Pertama kali aku melihatmu adalah saat kamu sedang main ayunan sendirian di taman bermain satu sore itu. Kamu memakai gaun hitam, kaus kaki putih, dan sepatu hitam. Rambut ikal gelapmu dikepang. Wajah bundarmu tampak murung.
Saat melihatku mendekatimu, kamu mendadak berhenti berayun. Mata gelapmu melebar karena waspada. Kamu terlihat sangat hati-hati, bahkan meskipun aku berusaha menenangkanmu dengan senyumku. Aku sengaja berhenti agak jauh di hadapanmu, hanya untuk menunjukkan bahwa aku tidak bermaksud jahat.
“Hai,” aku menyapamu. Bagiku, kamu adalah salah satu gadis kecil paling manis yang pernah kulihat. Entah kenapa kamu tampak sedih saat itu.
“Hai,” balasmu malu-malu. Aku tidak tahu kamu akan menganggapku seperti apa – mengingat sosokku adalah anak laki-laki jangkung, cenderung kurus, dan dengan rambut gelap acak-acakan. Aku mengenakan pakaian yang seingatku selalu kupakai sejak entah kapan – kemeja putih biasa, celana panjang hitam, dan sepatu hitam tua. Semuanya kelihatan kotor dan aku tidak ingat kapan terakhir kali aku mandi.
Semoga kamu tidak jijik melihatku.
“Kok kamu sedih?” tanyaku padamu. Bibirmu manyun dan kamu tampak seperti akan menangis.

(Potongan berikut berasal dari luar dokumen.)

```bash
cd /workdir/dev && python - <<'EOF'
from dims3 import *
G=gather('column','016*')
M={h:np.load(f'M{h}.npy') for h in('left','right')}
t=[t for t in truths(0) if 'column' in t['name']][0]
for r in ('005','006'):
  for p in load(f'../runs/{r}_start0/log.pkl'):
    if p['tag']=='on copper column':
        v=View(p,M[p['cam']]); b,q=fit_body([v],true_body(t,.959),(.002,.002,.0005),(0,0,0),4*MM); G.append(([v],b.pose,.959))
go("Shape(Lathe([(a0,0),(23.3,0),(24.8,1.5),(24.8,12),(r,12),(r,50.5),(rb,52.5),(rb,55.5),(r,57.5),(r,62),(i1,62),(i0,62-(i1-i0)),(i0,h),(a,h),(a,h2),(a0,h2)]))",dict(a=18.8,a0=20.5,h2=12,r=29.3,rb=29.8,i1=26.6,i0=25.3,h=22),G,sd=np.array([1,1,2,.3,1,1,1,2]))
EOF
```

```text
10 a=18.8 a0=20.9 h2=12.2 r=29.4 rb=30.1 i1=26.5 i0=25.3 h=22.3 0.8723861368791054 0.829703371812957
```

“Nenek meninggal,” katamu dengan suara bergetar. Hatiku sedih melihatmu begitu, jadi aku perlahan mendekat. Sepertinya kali ini kamu tidak tampak keberatan, jadi aku berlutut di depanmu. Bisa kulihat setetes air matamu jatuh, jadi kuusap dari pipimu. Kulihat kamu sedikit bergidik. Awalnya kamu tersenyum, sebelum kemudian cekikikan sedikit.
“Jari kamu dingin.”
Aku tersenyum. Aku senang. Itulah awal persahabatan kita.
-***-
Keesokan harinya, kita bertemu lagi di taman bermain yang sama dan di waktu yang sama. Daerah pinggiran kota ini memang selalu sepi, terutama sekitar sini. Ketika kutanya apakah kamu sekolah, kamu menjawab ya.
“Agak jauh sih, dari sini,” kamu menjelaskan. “Papa harus mengantarku ke tengah kota sebelum Papa ke kantor juga.”
“Oh.” Menyenangkan sekali. Aku sendiri nggak ingat di mana ayahku, tapi aku enggan memikirkan beliau sekarang. Aku tidak ingin terlihat sedih olehmu. Sepertinya aku tertarik olehmu. Aku suka bermain bersamamu. Kita suka saling berkejaran sambil tertawa-tawa. Aku suka mendorongmu saat kamu bermain ayunan.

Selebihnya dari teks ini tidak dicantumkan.